- Theatrical release poster
- Directed by: Billy Bob Thornton
- Written by: Billy Bob Thornton Tom Epperson
- Produced by: Alexander Rodnyansky Geyer Kosinski
- Starring: Robert Duvall John Hurt Billy Bob Thornton Kevin Bacon Robert Patrick Ray Stevenson Katherine LaNasa Frances O'Connor
- Cinematography: Barry Markowitz
- Edited by: Lauren Zuckerman
- Music by: Owen Easterling Hatfield
- Production companies: A.R. Films Aldamisa Entertainment Media Talent Group
- Distributed by: Anchor Bay Films Aldamisa Releasing
- Release dates: February 13, 2012 (Berlin); September 13, 2013 (United States);
- Running time: 122 minutes
- Countries: United States Russia
- Language: English
- Box office: $79,178

= Jayne Mansfield's Car =

Jayne Mansfield's Car is a 2012 American Southern Gothic black comedy-drama film directed by Billy Bob Thornton and cowritten by Thornton and his longtime collaborator Tom Epperson. The film marks Thornton's first directorial work since his 2000 film adaptation of the Cormac McCarthy novel All the Pretty Horses.

Featuring an ensemble cast of Thornton, Robert Duvall, John Hurt, Kevin Bacon, Robert Patrick, Ray Stevenson, Katherine LaNasa and Frances O'Connor, the film focuses on the effects of an elderly woman's death on two dysfunctional families she was part of when they meet together in 1960s rural Alabama for her funeral.

The film had its world premiere at the 62nd Berlin International Film Festival in February 2012. The film was released in limited release on September 13, 2013.

One of the locations in which the movie was shot is Cedartown, Georgia, USA. Exterior home shots were filmed in Troup County, Georgia, while additional scenes were shot in Decatur, Georgia. For the Greek Revival home, the interior shots were filmed at The Bailey-Tebault House located in Griffin, Georgia.

==Plot==
The film is set in 1969 Morrison, Alabama. The Caldwell family includes two World War II veterans, their sister Donna, brother Jimbo and a patriarch, Jim, who is a World War I veteran. The Caldwells are involved in a cultural clash with the Bedfords, a family which includes Phillip, a World War II veteran, his sister Camilla, and their father Kingsley, also a World War I veteran.

The Bedfords are a London family in Morrison for the funeral of Kingsley's wife, who is the ex-wife of Jim Caldwell and the mother of Caldwell's children. Duvall described the film in an interview as "putting Tennessee Williams in the back seat".

The film's title refers to the automobile in which movie star Jayne Mansfield was supposedly decapitated in 1967. When a nearby town has a side show displaying the vehicle, Jim Caldwell takes Kingsley Bedford along to gawk at the grisly artifact.

==Reception==
 Metacritic, which uses a weighted average, assigned the film a score of 48 out of 100, based on 18 critics, indicating "mixed or average" reviews.

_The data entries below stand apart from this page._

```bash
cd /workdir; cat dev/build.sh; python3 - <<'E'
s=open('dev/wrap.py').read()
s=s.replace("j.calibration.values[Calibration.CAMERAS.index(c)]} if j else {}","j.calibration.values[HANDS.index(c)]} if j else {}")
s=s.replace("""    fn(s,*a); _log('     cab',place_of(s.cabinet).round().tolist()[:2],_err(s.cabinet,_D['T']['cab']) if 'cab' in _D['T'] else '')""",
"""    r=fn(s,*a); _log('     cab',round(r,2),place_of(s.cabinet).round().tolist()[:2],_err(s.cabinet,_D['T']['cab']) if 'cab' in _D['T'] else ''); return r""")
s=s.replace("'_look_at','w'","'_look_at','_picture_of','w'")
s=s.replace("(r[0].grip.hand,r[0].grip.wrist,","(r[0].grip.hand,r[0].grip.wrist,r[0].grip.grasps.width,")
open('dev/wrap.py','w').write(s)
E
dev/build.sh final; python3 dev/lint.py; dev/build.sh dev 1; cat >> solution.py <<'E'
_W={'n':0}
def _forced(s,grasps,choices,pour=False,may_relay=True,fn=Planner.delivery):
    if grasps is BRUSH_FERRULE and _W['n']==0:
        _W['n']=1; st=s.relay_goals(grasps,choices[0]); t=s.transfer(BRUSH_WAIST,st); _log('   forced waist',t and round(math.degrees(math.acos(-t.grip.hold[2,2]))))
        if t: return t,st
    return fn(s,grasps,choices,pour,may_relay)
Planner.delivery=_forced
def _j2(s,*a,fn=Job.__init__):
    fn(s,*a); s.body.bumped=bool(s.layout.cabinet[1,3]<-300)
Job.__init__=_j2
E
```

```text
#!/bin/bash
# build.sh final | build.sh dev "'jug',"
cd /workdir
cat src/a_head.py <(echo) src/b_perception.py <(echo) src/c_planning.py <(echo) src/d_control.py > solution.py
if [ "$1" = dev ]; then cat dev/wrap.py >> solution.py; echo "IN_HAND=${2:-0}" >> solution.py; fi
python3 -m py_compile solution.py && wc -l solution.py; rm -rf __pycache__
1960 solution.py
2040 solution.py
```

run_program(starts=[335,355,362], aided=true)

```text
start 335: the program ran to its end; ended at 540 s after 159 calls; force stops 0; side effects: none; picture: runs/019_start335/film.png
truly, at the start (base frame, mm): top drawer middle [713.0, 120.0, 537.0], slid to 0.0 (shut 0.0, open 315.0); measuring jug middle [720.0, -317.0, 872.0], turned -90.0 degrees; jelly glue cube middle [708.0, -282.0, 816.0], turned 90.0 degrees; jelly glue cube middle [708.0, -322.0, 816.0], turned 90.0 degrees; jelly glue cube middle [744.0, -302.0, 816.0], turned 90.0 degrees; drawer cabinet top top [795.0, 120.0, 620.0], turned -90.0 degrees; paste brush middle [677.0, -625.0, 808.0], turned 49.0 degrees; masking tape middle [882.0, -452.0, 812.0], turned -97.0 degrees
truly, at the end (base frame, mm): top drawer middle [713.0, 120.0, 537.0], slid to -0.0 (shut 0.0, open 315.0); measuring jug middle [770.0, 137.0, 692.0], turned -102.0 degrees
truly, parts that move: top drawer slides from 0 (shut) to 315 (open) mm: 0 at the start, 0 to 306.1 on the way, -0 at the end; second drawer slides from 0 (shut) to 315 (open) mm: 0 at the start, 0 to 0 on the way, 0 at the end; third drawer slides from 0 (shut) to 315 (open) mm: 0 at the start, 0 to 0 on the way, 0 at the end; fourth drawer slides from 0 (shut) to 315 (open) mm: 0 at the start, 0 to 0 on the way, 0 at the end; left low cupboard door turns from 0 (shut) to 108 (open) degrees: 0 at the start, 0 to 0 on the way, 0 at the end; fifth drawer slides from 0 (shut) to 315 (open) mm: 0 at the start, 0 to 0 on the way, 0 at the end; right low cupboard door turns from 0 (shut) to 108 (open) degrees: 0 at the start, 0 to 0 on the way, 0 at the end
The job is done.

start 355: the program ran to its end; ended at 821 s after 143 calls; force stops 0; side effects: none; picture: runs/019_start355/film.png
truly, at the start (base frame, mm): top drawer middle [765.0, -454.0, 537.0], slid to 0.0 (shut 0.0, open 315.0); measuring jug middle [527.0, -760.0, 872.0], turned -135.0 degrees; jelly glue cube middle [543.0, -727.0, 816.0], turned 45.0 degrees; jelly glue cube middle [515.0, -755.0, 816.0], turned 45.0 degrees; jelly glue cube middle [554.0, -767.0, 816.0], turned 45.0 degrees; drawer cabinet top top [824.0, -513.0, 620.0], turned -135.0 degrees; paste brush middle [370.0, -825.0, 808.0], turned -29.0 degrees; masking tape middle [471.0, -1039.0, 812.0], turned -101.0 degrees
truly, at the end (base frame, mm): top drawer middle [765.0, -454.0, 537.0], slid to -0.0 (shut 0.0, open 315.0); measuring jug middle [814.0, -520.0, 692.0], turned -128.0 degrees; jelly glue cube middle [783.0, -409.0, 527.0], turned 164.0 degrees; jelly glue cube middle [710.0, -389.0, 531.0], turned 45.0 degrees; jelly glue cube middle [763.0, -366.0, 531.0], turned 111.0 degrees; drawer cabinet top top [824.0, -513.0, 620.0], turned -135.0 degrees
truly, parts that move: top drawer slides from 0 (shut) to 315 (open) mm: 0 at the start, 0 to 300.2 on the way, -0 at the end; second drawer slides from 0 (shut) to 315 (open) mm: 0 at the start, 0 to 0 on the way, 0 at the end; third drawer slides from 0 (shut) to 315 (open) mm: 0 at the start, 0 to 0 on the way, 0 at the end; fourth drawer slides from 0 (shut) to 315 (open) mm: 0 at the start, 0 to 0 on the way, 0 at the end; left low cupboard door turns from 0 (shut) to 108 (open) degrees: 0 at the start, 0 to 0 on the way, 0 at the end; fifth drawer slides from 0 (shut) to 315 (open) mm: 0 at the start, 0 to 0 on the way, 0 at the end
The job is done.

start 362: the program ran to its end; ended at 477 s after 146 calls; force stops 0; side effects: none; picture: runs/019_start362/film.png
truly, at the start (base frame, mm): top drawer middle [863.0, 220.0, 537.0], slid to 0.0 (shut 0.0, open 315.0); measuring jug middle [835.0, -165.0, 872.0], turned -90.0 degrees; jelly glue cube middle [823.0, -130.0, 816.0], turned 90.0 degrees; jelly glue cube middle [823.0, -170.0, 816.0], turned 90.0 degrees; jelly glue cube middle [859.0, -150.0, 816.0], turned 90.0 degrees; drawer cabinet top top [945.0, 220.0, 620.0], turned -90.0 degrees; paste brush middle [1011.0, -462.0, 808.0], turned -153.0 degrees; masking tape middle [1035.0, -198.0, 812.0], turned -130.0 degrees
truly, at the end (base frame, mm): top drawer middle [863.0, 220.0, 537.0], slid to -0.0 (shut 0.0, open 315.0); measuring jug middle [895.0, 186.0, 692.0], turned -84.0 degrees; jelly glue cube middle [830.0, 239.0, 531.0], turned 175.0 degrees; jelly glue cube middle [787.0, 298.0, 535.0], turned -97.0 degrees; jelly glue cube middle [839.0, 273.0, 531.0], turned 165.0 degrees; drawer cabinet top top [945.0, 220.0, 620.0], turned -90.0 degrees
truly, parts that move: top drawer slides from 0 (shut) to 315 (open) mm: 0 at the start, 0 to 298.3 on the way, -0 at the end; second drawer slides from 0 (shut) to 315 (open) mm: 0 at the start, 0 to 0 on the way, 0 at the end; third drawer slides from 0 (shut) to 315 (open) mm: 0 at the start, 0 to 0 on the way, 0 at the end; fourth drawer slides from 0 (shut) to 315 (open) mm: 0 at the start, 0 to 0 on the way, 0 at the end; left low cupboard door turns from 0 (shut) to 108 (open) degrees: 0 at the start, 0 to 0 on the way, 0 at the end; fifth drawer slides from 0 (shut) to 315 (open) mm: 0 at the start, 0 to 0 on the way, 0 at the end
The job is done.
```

PopMatters contributor J.C. Macek III found criticism in Thornton's unfocused direction of the multiple stories and the screenplay being more suited for a mini-series than a condensed two hour film filled with vignettes. He did however give praise to the performances for adding substance to their given arcs, singling out Bacon, O'Connor and White as the highlights. Norm Schrager from Paste commended Thornton's direction for bringing out great performances from the cast and his scenes having competent execution but felt the film overall suffered from "a distinctive lack of cohesiveness" throughout the script in its handling of plot concepts and themes, concluding that: "[T]here's something here. It just needs a clearer road to travel." Alonso Duralde of TheWrap also voiced problems with Thornton and Epperson's screenplay, calling it "too sprawling and [too] tidy" with its generational family drama and misuse of plot devices towards the third act. Claudia Puig of USA Today felt the familial themes were elevated by "intriguingly impressionistic cinematography and a strong ensemble cast", but criticized the characterization of both families for containing stereotypical rednecks and stuffy aristocrats that conduct "tedious monologues and theatrical speechifying" and the misuse of the film's title for lacking "insight and depth." She concluded that: "Self-indulgent, heavy-handed and lumbering, Jayne Mansfield's Car is not a wreck, but it's certainly a vehicle for boredom."